Foi um gesto inteiro de amor e uma voz que soube derramá-lo sobre nós, na plateia. Uma apresentação linda, perfeita. Soberba. Assim como soberbo também foi o gesto do Consulado. Será que ano que vem veremos Ana de novo?
Foi imperdível.
Ana Ribeiro, diretora de cinema, teatro e TV
É um sentimento estranho, assistir a um espetáculo como o de ontem. Estar no Brasil onde sempre busco saber, ouvir, as musicalidades brasileiras e afrobrasileiras. Ainda mais em Salvador- Bahia, um dos maiores centros de criação de música do mundo. Pois é. Estar num lugar tão rico musicalmente e ficar arrebatada ao assistir uma cantora portuguesa - Ana Laíns, é obra. Vinte e dois anos de carreira e a primeira vez no Brasil. Impressionante como o “sistema” demora, por vezes, a colocar alguns artistas na “roldana”. Muito versátil, trouxe um espetáculo inteligente, culto, rico, surpreendente. Deu uma aula de história, de cultura, de cidadania à medida que ia cantando e ia explicando os contextos e o valor de cada letra, música, ritmo. Coragem e a nobreza para cantar José Afonso – o nosso querido Zeca Afonso que precisa ser mais conhecido aqui. Obrigada Ana Laíns. Com um poder vocal absurdo, capaz de cantar canções habitualmente cantadas por Dulce Pontes, na maior tranquilidade. Um ouvido que diria “absoluto”, com uma afinação primorosa, agarra uma das canções mais conhecidas, cantadas por Ivete Sangalo, canta igualzinho e também experimenta outras variações. Fiquei fascinada, me senti em casa, me senti realizada. Raramente um artista consegue trazer um repertório tão bem articulado, pensado, acolhedor. Ana Laíns e seus talentosos músicos trouxeram o seu coração, a sua alma e a entregaram ao público. Confiaram. Isso é incrível.
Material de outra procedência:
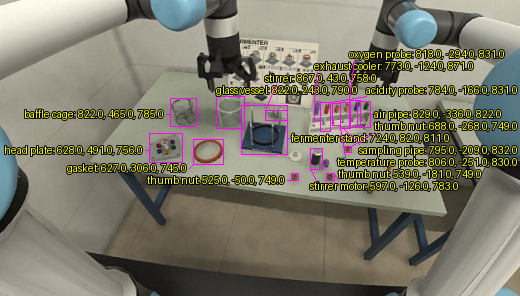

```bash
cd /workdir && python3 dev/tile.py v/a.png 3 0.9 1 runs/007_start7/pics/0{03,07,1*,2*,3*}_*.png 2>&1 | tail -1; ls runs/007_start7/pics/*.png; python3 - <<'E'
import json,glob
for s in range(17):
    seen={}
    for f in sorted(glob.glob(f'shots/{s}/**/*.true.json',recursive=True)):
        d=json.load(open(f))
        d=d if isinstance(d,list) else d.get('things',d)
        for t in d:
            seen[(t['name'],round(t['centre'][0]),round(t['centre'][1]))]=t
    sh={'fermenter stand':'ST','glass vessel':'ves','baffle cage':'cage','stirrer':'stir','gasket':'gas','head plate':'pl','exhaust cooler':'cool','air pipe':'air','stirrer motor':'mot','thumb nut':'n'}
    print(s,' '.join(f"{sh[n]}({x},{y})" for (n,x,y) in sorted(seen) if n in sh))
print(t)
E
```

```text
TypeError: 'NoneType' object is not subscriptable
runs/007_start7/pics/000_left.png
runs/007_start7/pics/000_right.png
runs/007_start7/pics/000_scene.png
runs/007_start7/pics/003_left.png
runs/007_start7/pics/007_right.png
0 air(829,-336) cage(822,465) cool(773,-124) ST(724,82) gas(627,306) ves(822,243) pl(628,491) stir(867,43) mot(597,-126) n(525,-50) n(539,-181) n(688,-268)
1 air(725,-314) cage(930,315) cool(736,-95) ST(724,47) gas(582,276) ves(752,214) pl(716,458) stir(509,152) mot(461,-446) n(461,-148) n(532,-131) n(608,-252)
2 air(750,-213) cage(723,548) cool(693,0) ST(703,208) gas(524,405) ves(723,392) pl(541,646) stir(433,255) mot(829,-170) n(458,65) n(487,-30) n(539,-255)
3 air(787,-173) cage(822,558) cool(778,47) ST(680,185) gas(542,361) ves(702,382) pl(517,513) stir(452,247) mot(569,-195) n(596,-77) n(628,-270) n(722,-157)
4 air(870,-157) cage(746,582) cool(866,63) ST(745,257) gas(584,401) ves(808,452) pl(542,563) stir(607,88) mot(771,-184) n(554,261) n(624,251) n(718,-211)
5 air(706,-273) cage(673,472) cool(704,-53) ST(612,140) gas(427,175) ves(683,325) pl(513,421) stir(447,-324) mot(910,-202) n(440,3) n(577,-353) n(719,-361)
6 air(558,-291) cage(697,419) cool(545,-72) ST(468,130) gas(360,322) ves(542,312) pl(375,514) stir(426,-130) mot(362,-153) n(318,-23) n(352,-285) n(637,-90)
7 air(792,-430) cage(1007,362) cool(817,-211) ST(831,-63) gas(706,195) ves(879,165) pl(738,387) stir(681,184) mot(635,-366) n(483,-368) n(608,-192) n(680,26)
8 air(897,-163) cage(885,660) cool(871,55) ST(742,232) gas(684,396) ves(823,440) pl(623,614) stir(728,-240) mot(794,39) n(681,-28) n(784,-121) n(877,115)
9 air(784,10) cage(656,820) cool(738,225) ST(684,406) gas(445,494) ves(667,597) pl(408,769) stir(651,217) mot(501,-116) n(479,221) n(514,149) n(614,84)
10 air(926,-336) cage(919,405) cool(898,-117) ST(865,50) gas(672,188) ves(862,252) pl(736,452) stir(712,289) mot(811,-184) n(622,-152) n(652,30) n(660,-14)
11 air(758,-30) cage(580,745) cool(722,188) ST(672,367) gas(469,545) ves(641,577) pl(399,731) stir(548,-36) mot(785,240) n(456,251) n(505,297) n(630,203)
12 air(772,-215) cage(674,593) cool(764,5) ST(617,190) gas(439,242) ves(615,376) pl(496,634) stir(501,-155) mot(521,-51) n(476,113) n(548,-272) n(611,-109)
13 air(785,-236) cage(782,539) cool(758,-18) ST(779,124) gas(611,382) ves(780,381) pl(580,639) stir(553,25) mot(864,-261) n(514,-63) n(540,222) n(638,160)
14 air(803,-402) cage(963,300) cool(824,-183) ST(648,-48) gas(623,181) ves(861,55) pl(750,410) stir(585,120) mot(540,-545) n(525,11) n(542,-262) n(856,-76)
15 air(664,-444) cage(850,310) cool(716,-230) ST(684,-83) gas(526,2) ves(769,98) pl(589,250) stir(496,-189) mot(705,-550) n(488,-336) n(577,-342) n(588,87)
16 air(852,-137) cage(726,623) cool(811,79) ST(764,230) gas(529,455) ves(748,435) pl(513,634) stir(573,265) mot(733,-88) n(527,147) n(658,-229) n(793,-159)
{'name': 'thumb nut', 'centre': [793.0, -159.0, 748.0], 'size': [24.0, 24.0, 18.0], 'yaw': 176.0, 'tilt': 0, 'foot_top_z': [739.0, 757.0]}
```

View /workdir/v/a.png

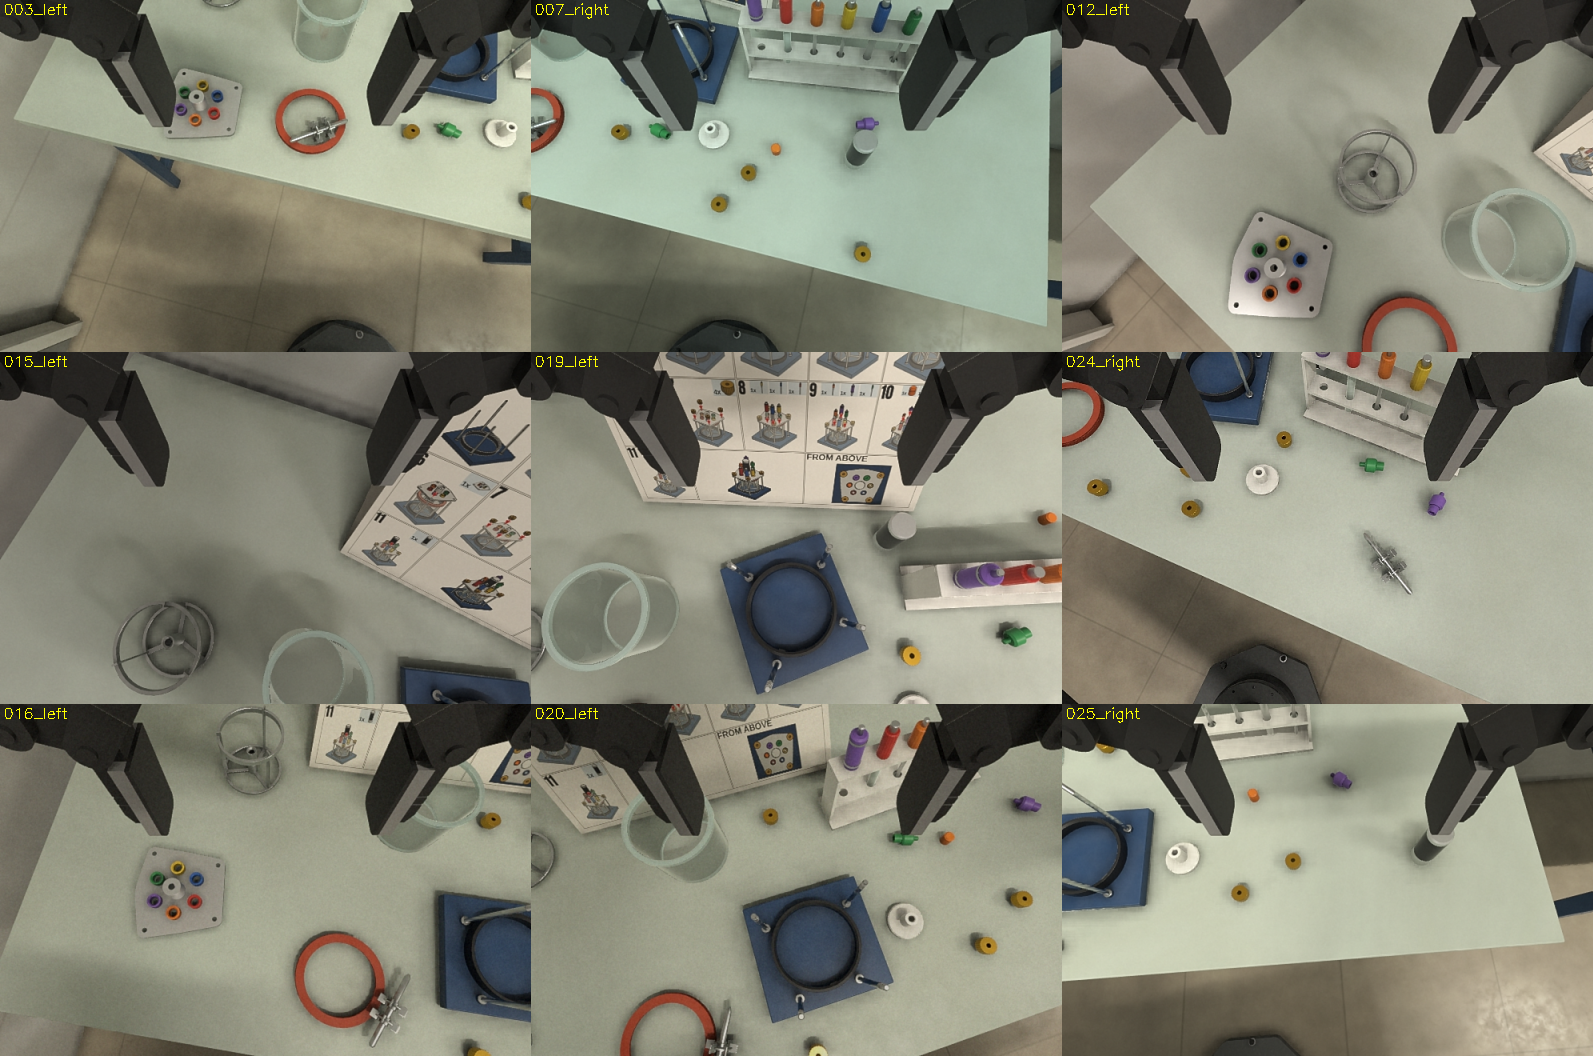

O público parecia um pouco paralisado, não sei se por causa da pandemia e de ser a primeira vez num evento, para a maioria. Mas Ana Laíns merecia mais calor. Fortaleza e Brasília, aqueçam o calor de Ana Laíns. Ela vai aquecer muito o vosso.
Próximos concertos de Ana Laíns no Brasil:
Dia 20 de novembro, Auditório Waldyr Diogo, Fortaleza (Ceará)
Dia 23 de novembro, Centro Cultural Banco do Brasil, Brasília (Estado Federal)
O Bug Latino agradece o honroso convite ao Cônsul Geral de Portugal em Salvador. Somos muito gratas. Amamos!!!!
Ana? Você volta no próximo ano, por favor?